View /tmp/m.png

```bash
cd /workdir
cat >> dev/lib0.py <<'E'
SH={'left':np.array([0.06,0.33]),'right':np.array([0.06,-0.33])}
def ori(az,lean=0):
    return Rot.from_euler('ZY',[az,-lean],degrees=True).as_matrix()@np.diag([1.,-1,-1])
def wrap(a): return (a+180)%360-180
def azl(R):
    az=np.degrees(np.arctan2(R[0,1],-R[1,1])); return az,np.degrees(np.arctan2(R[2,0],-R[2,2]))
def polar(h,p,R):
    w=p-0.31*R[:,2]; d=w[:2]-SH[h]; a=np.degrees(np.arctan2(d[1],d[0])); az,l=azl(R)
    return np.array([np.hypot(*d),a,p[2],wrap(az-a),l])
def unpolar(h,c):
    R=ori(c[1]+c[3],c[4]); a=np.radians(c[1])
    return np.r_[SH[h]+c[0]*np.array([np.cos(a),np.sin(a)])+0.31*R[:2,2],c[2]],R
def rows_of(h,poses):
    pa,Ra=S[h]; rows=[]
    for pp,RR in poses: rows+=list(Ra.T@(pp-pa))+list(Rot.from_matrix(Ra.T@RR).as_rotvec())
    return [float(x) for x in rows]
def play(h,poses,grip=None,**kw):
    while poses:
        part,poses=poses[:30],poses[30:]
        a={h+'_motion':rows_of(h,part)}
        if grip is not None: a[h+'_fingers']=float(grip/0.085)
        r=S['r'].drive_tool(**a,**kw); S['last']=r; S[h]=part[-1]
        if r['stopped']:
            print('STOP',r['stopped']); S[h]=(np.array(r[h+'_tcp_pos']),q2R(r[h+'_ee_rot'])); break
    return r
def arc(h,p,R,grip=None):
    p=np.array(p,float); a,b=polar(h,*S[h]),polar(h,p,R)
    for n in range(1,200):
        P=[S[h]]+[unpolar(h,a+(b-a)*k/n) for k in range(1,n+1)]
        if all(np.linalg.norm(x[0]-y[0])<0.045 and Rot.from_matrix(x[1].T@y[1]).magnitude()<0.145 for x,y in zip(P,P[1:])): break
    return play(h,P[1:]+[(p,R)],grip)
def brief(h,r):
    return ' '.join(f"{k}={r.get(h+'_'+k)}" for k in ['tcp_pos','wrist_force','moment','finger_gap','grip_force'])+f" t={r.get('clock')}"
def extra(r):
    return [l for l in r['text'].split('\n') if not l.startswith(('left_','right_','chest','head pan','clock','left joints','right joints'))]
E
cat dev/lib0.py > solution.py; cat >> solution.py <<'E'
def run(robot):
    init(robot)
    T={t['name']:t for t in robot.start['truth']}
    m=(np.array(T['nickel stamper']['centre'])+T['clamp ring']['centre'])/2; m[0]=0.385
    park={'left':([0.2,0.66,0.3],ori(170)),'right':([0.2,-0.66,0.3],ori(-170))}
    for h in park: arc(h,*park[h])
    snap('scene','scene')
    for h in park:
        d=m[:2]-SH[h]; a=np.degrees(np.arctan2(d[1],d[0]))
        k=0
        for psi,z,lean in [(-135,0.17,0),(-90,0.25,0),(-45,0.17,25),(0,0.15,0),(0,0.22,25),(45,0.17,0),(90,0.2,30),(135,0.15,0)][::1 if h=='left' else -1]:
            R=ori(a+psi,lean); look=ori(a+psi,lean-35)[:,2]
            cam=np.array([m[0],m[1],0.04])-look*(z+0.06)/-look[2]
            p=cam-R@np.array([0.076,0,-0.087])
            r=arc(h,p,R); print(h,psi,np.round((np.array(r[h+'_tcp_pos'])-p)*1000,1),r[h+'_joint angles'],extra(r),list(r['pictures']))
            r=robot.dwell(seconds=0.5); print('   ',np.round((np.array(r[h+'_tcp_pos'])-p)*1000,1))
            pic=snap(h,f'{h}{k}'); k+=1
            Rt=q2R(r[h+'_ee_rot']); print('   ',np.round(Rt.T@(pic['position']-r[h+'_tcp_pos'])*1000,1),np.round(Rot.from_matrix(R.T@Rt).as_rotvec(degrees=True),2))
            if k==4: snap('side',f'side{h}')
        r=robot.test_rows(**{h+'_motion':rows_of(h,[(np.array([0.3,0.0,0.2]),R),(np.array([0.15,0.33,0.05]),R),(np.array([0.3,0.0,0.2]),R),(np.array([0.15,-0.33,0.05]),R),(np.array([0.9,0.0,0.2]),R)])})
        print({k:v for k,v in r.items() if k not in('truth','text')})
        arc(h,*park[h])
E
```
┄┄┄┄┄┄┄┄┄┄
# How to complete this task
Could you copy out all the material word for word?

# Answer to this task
View /tmp/m.png

```bash
cd /workdir
cat >> dev/lib0.py <<'E'
SH={'left':np.array([0.06,0.33]),'right':np.array([0.06,-0.33])}
def ori(az,lean=0):
    return Rot.from_euler('ZY',[az,-lean],degrees=True).as_matrix()@np.diag([1.,-1,-1])
def wrap(a): return (a+180)%360-180
def azl(R):
    az=np.degrees(np.arctan2(R[0,1],-R[1,1])); return az,np.degrees(np.arctan2(R[2,0],-R[2,2]))
def polar(h,p,R):
    w=p-0.31*R[:,2]; d=w[:2]-SH[h]; a=np.degrees(np.arctan2(d[1],d[0])); az,l=azl(R)
    return np.array([np.hypot(*d),a,p[2],wrap(az-a),l])
def unpolar(h,c):
    R=ori(c[1]+c[3],c[4]); a=np.radians(c[1])
    return np.r_[SH[h]+c[0]*np.array([np.cos(a),np.sin(a)])+0.31*R[:2,2],c[2]],R
def rows_of(h,poses):
    pa,Ra=S[h]; rows=[]
    for pp,RR in poses: rows+=list(Ra.T@(pp-pa))+list(Rot.from_matrix(Ra.T@RR).as_rotvec())
    return [float(x) for x in rows]
def play(h,poses,grip=None,**kw):
    while poses:
        part,poses=poses[:30],poses[30:]
        a={h+'_motion':rows_of(h,part)}
        if grip is not None: a[h+'_fingers']=float(grip/0.085)
        r=S['r'].drive_tool(**a,**kw); S['last']=r; S[h]=part[-1]
        if r['stopped']:
            print('STOP',r['stopped']); S[h]=(np.array(r[h+'_tcp_pos']),q2R(r[h+'_ee_rot'])); break
    return r
def arc(h,p,R,grip=None):
    p=np.array(p,float); a,b=polar(h,*S[h]),polar(h,p,R)
    for n in range(1,200):
        P=[S[h]]+[unpolar(h,a+(b-a)*k/n) for k in range(1,n+1)]
        if all(np.linalg.norm(x[0]-y[0])<0.045 and Rot.from_matrix(x[1].T@y[1]).magnitude()<0.145 for x,y in zip(P,P[1:])): break
    return play(h,P[1:]+[(p,R)],grip)
def brief(h,r):
    return ' '.join(f"{k}={r.get(h+'_'+k)}" for k in ['tcp_pos','wrist_force','moment','finger_gap','grip_force'])+f" t={r.get('clock')}"
def extra(r):
    return [l for l in r['text'].split('\n') if not l.startswith(('left_','right_','chest','head pan','clock','left joints','right joints'))]
E
cat dev/lib0.py > solution.py; cat >> solution.py <<'E'
def run(robot):
    init(robot)
    T={t['name']:t for t in robot.start['truth']}
    m=(np.array(T['nickel stamper']['centre'])+T['clamp ring']['centre'])/2; m[0]=0.385
    park={'left':([0.2,0.66,0.3],ori(170)),'right':([0.2,-0.66,0.3],ori(-170))}
    for h in park: arc(h,*park[h])
    snap('scene','scene')
    for h in park:
        d=m[:2]-SH[h]; a=np.degrees(np.arctan2(d[1],d[0]))
        k=0
        for psi,z,lean in [(-135,0.17,0),(-90,0.25,0),(-45,0.17,25),(0,0.15,0),(0,0.22,25),(45,0.17,0),(90,0.2,30),(135,0.15,0)][::1 if h=='left' else -1]:
            R=ori(a+psi,lean); look=ori(a+psi,lean-35)[:,2]
            cam=np.array([m[0],m[1],0.04])-look*(z+0.06)/-look[2]
            p=cam-R@np.array([0.076,0,-0.087])
            r=arc(h,p,R); print(h,psi,np.round((np.array(r[h+'_tcp_pos'])-p)*1000,1),r[h+'_joint angles'],extra(r),list(r['pictures']))
            r=robot.dwell(seconds=0.5); print('   ',np.round((np.array(r[h+'_tcp_pos'])-p)*1000,1))
            pic=snap(h,f'{h}{k}'); k+=1
            Rt=q2R(r[h+'_ee_rot']); print('   ',np.round(Rt.T@(pic['position']-r[h+'_tcp_pos'])*1000,1),np.round(Rot.from_matrix(R.T@Rt).as_rotvec(degrees=True),2))
            if k==4: snap('side',f'side{h}')
        r=robot.test_rows(**{h+'_motion':rows_of(h,[(np.array([0.3,0.0,0.2]),R),(np.array([0.15,0.33,0.05]),R),(np.array([0.3,0.0,0.2]),R),(np.array([0.15,-0.33,0.05]),R),(np.array([0.9,0.0,0.2]),R)])})
        print({k:v for k,v in r.items() if k not in('truth','text')})
        arc(h,*park[h])
E
```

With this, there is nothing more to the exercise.